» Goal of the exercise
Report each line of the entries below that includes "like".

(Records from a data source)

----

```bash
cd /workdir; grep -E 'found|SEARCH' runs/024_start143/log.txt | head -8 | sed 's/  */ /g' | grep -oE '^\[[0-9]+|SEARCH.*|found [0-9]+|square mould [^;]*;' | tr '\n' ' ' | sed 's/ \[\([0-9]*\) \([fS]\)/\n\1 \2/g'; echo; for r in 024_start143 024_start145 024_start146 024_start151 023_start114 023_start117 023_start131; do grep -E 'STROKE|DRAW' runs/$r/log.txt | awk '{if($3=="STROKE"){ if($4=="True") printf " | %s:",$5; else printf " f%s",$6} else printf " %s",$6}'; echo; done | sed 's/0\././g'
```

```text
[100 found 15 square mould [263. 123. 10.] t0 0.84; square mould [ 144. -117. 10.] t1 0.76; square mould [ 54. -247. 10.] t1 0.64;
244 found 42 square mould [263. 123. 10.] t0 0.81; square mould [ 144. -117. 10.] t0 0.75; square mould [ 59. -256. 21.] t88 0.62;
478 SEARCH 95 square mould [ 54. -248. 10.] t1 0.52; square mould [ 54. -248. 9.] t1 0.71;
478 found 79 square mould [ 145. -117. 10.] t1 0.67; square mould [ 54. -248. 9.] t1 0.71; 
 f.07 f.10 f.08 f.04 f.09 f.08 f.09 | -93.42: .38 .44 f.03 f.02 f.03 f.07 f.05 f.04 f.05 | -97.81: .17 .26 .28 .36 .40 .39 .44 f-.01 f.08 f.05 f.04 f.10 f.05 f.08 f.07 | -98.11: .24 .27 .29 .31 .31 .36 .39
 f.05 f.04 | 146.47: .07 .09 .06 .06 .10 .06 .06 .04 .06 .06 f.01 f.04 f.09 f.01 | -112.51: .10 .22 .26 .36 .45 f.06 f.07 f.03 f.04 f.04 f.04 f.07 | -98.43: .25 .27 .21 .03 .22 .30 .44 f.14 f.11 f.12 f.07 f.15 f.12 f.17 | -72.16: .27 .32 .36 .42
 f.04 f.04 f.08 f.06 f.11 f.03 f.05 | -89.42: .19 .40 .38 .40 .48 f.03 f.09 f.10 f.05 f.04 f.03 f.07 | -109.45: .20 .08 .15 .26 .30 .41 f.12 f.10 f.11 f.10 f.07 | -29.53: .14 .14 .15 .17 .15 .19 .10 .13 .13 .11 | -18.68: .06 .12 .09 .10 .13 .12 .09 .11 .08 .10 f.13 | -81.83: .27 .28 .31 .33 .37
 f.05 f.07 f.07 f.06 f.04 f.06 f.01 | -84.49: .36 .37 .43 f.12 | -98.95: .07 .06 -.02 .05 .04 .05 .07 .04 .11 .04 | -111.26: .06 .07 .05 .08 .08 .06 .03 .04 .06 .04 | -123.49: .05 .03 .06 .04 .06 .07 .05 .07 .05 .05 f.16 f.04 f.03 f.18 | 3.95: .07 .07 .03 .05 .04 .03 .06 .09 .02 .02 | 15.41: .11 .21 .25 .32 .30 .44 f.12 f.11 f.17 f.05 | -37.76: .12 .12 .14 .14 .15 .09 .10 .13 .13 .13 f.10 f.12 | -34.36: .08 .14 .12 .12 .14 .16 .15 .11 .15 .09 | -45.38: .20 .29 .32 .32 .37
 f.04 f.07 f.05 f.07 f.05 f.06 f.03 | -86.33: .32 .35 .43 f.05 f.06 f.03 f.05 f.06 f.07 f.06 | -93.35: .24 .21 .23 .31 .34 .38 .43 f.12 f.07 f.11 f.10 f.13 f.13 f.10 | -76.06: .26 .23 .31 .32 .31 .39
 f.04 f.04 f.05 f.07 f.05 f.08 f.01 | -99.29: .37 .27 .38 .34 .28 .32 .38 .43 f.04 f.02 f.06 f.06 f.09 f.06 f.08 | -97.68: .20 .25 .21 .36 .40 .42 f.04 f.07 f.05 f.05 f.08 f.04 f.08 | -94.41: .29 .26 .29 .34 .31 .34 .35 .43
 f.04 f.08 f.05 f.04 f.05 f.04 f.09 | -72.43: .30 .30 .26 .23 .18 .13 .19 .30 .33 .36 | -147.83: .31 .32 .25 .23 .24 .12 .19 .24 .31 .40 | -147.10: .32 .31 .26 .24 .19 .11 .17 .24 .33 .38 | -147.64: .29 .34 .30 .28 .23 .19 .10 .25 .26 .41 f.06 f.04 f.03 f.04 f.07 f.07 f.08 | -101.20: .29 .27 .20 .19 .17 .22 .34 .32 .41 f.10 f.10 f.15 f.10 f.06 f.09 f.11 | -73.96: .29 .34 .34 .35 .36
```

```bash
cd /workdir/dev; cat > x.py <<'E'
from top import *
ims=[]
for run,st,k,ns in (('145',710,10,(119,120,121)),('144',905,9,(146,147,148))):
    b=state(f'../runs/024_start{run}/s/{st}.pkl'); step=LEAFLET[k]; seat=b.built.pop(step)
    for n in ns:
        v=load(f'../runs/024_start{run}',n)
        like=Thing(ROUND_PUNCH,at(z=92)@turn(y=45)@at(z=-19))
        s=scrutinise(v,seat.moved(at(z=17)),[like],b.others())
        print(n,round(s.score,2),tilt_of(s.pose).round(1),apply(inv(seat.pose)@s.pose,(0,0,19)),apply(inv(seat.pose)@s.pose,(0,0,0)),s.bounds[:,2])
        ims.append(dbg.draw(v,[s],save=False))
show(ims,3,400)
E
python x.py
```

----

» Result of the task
        like=Thing(ROUND_PUNCH,at(z=92)@turn(y=45)@at(z=-19))
        s=scrutinise(v,seat.moved(at(z=17)),[like],b.others())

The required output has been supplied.